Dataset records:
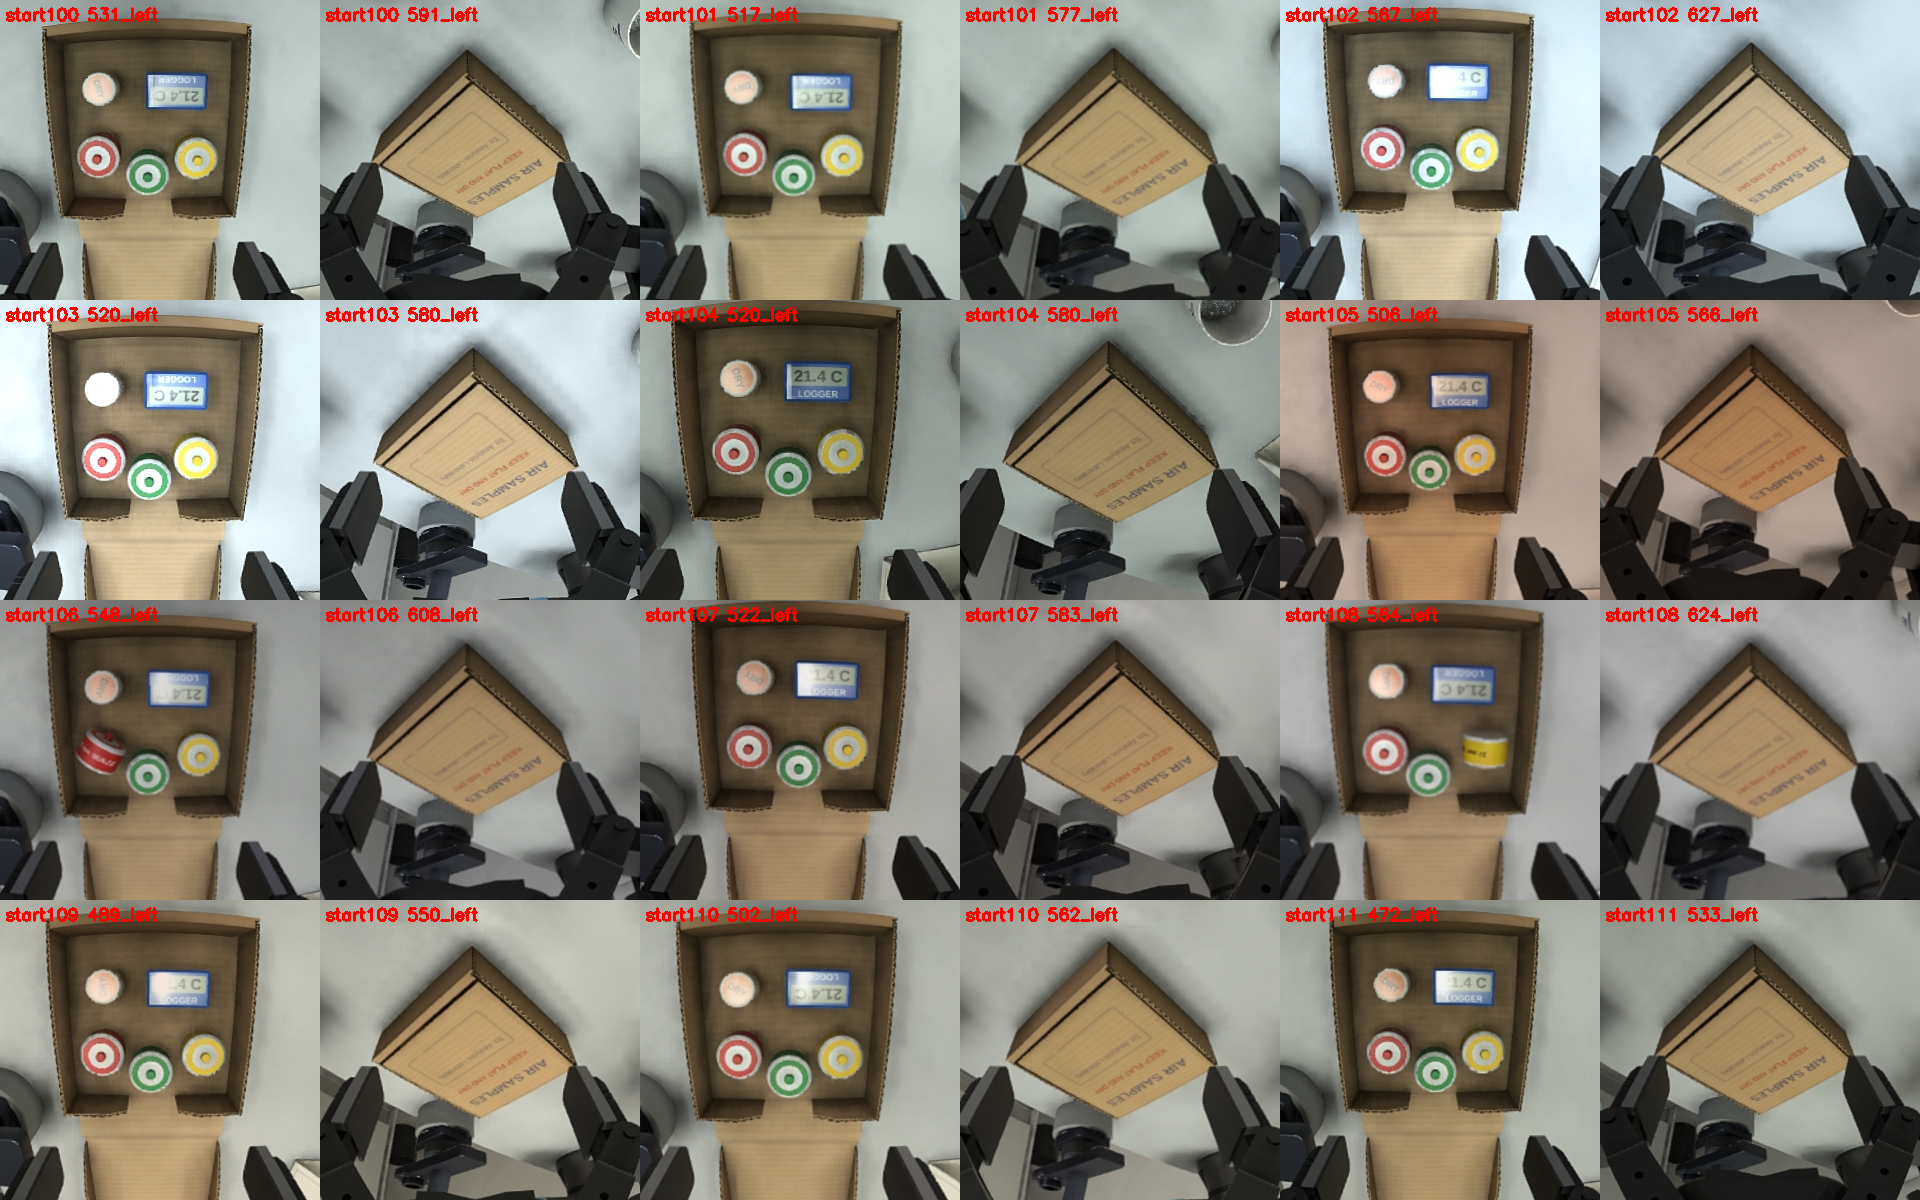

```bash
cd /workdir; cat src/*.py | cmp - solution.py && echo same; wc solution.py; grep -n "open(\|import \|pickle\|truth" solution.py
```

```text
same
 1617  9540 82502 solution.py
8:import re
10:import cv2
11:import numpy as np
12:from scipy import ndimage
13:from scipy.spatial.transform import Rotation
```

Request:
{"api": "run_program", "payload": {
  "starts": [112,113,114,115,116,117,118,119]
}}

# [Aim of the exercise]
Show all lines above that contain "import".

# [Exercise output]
cd /workdir; cat src/*.py | cmp - solution.py && echo same; wc solution.py; grep -n "open(\|import \|pickle\|truth" solution.py
8:import re
10:import cv2
11:import numpy as np
12:from scipy import ndimage
13:from scipy.spatial.transform import Rotation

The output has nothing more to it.